Untouched assignments piled up. Excuses did too, like creased printouts shoved into a faded blue backpack. My guidance counselor told me she felt betrayed, when it was me who was fucking up my grades and my life and my composure. She stared coldly at me, containing anger. She’d caught me skipping English, chatting with an older guy. I lied to her that I had very bad diarrhea and had been on the toilet all day. Figured it was too embarrassing a lie for her to doubt. It was all shit, though, the whole thing.
Laura lent me her homeworks. I didn’t even have the heart to properly plagiarize them. I just put my name on the top and handed them in, despite knowing Stevens had read the same six homeworks word for word within the last month. When she confronted me I pleaded desperately and even threatened her, in so many words, not overtly of course, but in the deadly cool tones of a teenager trapped in a corner. Do you really want to be the person who keeps me out of college I don’t even know if I can go to community college if I have plagiarism on my transcript I’ll have to go to a technical college even though I’m a girl and I’m mechanically challenged.
All the homeworks were zeroes, six fat zeros, fairly small but incredibly dense. I stole my report card from the mailbox and hid it in the bottom of a box in my closet that later turned out to contain my mother’s college transcript. C+. I’d catch myself saying it during prayer services, C+. My new mantra, I’d mumble it under breath in class like a homeless person…
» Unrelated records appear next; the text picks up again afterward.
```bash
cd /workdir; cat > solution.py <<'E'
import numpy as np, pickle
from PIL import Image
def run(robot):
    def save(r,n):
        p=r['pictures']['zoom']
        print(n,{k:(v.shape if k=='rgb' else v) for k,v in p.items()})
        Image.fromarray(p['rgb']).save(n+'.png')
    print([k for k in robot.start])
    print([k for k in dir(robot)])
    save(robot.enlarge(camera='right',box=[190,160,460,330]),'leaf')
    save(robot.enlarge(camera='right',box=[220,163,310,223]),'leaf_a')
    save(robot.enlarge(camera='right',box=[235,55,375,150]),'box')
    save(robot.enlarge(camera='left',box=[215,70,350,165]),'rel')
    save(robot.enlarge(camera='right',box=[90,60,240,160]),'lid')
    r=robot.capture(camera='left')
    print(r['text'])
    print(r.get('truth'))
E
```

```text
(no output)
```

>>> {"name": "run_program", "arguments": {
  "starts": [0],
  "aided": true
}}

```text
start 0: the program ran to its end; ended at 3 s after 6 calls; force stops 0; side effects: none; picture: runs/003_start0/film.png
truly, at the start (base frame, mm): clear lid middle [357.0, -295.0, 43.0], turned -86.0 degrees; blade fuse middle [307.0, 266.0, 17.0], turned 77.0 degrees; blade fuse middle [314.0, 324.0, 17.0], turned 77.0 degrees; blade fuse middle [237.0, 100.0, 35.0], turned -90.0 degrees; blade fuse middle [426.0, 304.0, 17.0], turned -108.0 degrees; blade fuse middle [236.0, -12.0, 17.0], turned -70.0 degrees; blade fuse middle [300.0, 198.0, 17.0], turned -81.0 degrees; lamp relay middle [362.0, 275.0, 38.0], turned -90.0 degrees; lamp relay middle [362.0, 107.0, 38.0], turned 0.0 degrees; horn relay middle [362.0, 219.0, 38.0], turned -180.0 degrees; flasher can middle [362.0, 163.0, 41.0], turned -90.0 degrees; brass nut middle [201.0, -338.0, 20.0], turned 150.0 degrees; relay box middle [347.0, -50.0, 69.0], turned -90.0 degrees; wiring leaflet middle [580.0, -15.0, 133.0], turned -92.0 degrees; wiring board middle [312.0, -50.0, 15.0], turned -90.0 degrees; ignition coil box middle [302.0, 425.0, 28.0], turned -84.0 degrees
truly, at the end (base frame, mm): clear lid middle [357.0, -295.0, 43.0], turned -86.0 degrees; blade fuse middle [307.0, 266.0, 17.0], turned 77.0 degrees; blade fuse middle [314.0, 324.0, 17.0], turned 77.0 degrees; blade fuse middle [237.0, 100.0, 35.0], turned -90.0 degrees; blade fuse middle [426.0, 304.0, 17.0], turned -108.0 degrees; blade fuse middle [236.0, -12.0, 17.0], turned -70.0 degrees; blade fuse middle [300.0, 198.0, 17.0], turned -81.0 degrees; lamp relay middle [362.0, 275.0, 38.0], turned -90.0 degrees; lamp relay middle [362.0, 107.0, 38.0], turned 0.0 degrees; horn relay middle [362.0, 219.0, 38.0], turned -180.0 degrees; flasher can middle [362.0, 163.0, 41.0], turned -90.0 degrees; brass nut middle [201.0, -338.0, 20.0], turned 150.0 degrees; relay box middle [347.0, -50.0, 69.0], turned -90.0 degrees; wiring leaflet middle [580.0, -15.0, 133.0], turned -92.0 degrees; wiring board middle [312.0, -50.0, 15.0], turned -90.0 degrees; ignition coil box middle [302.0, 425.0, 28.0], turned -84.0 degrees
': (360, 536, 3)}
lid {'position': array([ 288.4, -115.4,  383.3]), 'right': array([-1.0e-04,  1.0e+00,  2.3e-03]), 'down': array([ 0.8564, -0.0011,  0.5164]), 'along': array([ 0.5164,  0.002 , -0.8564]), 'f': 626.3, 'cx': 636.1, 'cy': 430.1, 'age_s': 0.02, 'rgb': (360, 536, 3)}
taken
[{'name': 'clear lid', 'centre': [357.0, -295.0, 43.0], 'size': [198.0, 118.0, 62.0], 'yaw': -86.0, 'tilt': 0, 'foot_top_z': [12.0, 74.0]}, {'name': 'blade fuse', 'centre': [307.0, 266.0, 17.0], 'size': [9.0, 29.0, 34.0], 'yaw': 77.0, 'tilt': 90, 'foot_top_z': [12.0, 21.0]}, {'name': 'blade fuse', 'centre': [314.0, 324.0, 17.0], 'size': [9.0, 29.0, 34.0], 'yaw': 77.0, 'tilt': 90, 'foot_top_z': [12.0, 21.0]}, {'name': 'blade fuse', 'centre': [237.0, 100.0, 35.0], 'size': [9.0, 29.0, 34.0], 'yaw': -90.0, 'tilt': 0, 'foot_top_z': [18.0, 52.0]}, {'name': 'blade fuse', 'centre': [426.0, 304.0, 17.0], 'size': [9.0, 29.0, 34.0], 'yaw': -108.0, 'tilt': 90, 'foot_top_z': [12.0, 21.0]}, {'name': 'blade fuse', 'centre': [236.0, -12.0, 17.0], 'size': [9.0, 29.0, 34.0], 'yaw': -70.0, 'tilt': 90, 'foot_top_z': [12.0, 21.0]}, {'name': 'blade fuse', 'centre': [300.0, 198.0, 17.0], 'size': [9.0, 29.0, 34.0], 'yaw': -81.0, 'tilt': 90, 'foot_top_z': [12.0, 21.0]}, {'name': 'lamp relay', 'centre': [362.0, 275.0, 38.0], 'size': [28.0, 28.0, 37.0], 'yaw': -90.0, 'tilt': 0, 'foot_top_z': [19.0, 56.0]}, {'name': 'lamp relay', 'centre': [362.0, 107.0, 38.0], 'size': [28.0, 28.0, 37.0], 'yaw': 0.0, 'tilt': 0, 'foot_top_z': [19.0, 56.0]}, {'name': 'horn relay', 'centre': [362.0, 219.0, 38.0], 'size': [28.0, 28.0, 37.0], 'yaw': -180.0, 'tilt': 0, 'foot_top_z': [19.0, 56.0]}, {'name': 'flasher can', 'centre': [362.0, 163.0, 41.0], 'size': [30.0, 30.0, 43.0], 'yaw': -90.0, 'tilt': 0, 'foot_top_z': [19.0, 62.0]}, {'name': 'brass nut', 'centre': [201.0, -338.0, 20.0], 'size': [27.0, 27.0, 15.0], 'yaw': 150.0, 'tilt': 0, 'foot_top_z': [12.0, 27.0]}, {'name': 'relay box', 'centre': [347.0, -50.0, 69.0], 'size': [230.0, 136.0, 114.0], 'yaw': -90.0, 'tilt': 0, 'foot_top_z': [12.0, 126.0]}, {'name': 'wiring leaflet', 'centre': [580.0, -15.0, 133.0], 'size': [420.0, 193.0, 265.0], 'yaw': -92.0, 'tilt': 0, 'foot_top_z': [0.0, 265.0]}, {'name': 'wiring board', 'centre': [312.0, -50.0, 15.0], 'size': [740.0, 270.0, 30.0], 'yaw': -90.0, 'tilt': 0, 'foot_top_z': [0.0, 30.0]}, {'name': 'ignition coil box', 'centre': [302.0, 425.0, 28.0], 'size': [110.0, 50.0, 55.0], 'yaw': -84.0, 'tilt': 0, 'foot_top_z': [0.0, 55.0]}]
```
In retrospect, I realize that my high school was extremely determined to brag in brochures about college admissions, which mattered more than ruining a teenager’s career prospects, so they let me off relatively unscathed.
After I got into UCLA, I went to visit Erica Stevens’s office. She’d died in a terrible hiking accident, or at least that’s what I imagined as she showed me the slide show of her recent trip to the Himalayas. The acceptance letter hung limply in my hand. Stevens didn’t say anything, just clicked through the slides, and I just kept nodding. True story.